- Titlecard for the second series
- Presented by: Russell Brand
- Country of origin: United Kingdom
- Original language: English
- No. of series: 2
- No. of episodes: 12 (list of episodes)

Production
- Running time: 30 mins. per episode

Original release
- Network: Channel 4
- Release: 22 October 2007 – 21 December 2008

= Russell Brand's Ponderland =

Russell Brand's Ponderland is a British television comedy series which was broadcast on the TV station Channel 4, presented by comedian and actor Russell Brand. The show consists largely of Brand giving a series of monologues in a stand-up style, interspersed with old television and video footage.
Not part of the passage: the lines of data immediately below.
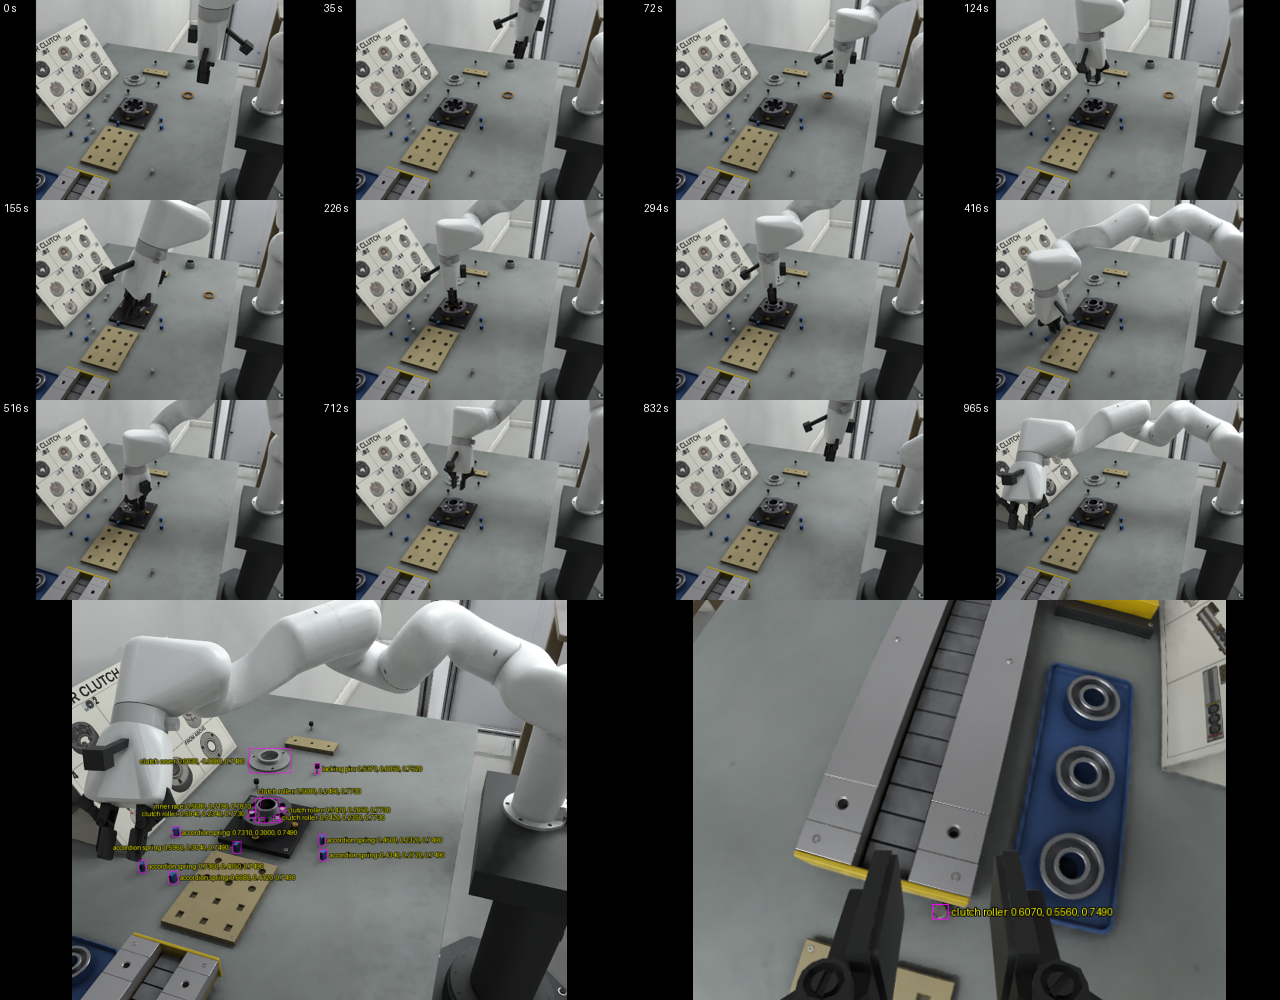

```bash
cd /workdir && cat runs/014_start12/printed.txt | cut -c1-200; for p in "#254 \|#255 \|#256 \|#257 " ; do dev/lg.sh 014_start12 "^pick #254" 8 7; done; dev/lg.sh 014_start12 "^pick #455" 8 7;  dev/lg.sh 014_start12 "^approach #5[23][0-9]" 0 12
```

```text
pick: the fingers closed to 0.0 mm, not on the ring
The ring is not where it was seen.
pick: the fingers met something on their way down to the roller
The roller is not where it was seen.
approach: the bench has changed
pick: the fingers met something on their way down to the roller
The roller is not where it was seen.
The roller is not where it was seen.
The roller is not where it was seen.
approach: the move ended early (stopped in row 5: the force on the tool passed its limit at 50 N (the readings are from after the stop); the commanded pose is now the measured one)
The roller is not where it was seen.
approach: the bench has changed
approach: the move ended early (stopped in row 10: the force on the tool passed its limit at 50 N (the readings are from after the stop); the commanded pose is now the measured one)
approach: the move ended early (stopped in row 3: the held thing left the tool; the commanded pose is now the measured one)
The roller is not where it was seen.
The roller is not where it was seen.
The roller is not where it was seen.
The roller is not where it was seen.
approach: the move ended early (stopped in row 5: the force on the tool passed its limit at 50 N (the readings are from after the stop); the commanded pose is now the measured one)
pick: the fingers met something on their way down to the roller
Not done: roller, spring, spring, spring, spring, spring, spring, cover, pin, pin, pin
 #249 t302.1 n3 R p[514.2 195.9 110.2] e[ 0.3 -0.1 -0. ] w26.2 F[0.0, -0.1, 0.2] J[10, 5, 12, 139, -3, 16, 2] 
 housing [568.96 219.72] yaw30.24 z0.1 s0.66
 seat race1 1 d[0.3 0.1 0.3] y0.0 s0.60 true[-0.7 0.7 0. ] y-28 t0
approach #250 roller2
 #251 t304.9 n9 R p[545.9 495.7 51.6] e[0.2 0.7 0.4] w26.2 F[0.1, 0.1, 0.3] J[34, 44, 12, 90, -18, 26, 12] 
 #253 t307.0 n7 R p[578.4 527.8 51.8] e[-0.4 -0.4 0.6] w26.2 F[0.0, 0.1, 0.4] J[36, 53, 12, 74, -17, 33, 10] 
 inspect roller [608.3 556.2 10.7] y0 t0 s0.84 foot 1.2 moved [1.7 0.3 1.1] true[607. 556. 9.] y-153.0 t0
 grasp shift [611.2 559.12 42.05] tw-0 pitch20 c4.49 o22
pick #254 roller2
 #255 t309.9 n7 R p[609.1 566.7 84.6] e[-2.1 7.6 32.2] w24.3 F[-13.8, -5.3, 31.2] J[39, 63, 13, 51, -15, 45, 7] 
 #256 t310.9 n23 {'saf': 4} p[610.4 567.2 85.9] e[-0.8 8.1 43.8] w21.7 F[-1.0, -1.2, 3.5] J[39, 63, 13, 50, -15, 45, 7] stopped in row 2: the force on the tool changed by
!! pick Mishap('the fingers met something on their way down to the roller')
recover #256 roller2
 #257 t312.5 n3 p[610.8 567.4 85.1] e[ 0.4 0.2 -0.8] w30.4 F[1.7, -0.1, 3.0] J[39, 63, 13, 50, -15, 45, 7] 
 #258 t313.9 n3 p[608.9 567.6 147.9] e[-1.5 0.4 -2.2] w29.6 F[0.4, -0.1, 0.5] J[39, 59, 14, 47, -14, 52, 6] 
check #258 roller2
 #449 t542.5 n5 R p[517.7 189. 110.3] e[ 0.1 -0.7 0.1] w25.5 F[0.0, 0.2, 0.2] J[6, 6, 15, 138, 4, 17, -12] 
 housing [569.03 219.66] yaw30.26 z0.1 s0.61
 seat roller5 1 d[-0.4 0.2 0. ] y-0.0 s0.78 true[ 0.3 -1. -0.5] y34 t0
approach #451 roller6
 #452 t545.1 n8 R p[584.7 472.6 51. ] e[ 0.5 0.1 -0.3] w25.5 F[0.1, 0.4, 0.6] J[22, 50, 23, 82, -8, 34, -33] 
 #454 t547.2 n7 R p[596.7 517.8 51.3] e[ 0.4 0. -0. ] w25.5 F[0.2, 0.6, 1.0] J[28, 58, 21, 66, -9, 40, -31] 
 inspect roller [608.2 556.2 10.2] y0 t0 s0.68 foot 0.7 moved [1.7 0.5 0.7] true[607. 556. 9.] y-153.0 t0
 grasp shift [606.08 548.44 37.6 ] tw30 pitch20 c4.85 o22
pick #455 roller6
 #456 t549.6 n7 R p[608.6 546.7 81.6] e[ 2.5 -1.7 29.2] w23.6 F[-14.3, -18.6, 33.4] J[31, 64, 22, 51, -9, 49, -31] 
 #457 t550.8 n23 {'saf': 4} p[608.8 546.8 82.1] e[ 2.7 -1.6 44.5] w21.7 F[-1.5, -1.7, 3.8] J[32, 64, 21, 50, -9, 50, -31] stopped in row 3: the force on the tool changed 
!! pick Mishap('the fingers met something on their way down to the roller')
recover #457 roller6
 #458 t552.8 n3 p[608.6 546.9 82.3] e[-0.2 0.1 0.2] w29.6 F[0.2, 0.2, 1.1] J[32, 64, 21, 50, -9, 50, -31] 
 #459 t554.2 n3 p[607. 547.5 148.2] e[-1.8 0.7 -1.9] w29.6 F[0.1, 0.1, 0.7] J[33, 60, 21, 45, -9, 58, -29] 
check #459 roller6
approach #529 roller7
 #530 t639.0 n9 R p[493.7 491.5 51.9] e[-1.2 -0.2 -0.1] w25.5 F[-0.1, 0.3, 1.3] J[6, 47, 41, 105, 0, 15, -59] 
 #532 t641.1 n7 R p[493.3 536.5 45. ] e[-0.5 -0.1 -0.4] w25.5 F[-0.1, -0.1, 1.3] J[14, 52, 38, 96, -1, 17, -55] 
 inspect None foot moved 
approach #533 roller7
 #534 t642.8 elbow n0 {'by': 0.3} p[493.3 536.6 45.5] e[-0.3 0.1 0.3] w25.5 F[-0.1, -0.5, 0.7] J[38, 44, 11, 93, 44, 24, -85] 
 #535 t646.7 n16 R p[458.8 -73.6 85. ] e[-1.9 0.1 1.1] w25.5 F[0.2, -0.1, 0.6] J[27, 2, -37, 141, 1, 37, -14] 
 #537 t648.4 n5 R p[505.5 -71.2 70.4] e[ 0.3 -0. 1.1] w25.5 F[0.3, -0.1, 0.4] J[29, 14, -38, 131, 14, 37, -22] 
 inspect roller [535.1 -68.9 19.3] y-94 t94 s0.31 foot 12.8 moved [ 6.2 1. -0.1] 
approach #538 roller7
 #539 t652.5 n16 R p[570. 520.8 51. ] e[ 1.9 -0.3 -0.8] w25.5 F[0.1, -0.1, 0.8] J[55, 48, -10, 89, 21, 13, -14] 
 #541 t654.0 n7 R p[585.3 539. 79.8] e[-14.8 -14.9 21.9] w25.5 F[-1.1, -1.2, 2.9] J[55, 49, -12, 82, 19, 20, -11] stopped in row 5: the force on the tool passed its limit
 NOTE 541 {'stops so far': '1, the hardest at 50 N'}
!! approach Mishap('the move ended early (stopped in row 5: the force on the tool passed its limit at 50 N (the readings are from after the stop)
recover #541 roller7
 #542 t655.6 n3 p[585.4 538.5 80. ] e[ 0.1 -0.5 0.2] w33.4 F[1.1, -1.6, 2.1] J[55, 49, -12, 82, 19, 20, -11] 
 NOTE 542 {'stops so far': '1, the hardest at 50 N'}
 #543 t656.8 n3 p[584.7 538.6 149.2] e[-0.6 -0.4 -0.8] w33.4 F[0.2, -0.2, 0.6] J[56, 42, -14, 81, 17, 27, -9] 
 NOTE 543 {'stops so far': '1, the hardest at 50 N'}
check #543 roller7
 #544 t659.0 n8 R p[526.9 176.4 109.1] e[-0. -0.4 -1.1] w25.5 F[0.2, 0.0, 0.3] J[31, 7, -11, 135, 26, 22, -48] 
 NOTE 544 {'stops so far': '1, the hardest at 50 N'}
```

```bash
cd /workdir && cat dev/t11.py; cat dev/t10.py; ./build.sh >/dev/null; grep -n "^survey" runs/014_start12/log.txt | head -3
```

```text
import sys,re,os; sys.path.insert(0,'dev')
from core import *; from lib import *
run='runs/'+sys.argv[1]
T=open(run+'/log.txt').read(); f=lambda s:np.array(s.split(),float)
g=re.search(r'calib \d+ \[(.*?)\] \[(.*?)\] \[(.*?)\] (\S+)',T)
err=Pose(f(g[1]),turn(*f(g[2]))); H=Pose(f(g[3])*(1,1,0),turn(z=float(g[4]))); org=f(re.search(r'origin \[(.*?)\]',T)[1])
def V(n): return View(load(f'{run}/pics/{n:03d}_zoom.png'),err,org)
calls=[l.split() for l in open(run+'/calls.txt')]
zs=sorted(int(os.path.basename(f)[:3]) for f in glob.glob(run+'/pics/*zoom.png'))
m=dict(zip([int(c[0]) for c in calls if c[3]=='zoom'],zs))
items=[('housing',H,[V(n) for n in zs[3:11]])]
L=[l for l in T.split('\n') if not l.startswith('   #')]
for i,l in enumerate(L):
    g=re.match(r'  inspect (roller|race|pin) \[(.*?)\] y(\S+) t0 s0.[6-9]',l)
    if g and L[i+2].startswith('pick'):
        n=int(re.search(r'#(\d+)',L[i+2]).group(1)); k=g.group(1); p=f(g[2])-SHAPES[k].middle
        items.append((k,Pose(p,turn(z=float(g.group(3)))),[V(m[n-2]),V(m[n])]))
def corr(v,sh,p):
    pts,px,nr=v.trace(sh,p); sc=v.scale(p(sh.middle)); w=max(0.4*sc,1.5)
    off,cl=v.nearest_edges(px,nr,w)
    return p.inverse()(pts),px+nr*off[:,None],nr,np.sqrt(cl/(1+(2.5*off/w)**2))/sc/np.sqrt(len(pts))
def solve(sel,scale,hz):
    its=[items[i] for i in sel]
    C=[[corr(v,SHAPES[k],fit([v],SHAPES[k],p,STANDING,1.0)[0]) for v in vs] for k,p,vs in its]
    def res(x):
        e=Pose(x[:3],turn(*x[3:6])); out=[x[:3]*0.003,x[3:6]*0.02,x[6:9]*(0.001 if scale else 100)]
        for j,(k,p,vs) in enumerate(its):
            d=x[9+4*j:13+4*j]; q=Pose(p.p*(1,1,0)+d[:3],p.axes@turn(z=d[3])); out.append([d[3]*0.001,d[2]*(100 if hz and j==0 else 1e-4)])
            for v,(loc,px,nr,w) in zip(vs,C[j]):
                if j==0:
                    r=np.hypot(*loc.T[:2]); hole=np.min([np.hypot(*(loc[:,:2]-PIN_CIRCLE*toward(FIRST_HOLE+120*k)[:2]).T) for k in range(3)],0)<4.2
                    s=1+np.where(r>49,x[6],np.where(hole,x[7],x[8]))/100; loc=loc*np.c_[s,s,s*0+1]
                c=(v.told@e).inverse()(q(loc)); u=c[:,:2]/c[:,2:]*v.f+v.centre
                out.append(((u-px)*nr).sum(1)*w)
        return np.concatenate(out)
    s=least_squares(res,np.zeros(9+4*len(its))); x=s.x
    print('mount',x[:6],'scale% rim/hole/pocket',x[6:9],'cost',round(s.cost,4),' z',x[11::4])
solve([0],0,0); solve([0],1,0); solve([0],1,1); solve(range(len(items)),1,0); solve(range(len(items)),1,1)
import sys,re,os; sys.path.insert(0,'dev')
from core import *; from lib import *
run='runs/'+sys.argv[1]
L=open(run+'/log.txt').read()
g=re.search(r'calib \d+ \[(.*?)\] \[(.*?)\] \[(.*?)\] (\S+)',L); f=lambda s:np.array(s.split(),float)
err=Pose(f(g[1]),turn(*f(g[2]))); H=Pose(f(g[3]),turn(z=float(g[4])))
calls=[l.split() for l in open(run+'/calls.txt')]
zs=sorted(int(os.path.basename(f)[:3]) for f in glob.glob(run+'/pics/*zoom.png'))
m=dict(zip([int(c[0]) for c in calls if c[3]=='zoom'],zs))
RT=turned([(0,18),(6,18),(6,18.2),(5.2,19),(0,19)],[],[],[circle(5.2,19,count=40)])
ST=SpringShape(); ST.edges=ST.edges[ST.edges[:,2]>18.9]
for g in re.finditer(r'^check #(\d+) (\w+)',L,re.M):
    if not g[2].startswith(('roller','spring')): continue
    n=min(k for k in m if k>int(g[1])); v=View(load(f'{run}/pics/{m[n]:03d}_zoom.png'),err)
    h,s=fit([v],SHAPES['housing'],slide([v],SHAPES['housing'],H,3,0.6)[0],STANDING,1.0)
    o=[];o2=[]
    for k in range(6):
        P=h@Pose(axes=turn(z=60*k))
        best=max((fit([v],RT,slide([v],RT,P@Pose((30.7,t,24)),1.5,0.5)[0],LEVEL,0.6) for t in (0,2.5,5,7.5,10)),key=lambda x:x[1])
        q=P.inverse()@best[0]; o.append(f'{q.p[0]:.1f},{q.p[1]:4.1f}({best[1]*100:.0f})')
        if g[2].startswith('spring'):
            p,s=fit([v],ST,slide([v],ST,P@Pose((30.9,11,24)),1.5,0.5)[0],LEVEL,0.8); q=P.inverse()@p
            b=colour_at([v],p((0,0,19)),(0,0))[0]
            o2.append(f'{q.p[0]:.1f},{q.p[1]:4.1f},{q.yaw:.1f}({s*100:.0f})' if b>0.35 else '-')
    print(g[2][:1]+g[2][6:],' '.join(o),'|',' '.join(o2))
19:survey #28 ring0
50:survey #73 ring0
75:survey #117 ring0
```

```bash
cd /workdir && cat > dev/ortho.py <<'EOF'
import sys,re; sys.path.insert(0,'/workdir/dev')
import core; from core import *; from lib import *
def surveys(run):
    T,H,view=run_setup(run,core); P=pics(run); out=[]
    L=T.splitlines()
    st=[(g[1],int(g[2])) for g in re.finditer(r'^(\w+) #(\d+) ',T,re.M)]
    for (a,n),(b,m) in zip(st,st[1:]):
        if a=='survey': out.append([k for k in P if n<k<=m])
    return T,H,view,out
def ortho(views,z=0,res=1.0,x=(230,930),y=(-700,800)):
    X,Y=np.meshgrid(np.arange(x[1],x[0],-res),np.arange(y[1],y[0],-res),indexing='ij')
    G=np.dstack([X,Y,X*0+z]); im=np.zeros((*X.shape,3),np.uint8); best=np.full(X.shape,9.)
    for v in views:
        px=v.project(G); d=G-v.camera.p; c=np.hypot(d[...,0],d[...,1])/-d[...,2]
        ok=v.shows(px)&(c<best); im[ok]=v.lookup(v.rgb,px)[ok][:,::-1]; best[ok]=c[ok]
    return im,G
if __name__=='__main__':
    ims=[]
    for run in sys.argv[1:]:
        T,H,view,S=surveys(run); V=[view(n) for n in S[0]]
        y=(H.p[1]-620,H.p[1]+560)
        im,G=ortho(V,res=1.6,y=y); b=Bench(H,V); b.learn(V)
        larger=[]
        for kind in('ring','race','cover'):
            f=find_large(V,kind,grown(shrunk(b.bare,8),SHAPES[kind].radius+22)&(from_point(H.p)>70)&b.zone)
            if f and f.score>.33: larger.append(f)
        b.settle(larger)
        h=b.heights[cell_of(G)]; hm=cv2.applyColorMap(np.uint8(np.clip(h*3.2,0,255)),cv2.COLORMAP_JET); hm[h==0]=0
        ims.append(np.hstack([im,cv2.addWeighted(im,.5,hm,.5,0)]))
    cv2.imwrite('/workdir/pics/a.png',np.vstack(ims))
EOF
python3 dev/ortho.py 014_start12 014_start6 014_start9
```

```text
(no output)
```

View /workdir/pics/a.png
Repeats of the show are often shown on Channel 4's sister channel 4Music.

==Episode guide==

===Series 1===
- Childhood (22 October 2007)
- Science (23 October 2007)
- Crime (24 October 2007)
- Sport (25 October 2007)
- Love (26 October 2007)
- Holidays (27 October 2007)

===Series 2===
- Pets (30 October 2008)
- Family (6 November 2008)
- Education (13 November 2008)
- Food (20 November 2008)
- Class (27 November 2008)

===Christmas special===
- Christmas (21 December 2008)

==Awards==

| Year | Ceremony | Nominated for | Winning Programme |
|---|---|---|---|
| 2008 | British Academy Television Awards | Best comedy programme | Fonejacker |

==DVD release==
The first series of Ponderland was released on 10 November 2008 and includes footage of Brand from his youth and over 40 minutes of unseen stand up.

Season one of Ponderland is also part of the three disc set The Russell Brand Collection: Ménage A Trois which was released on 24 November 2008.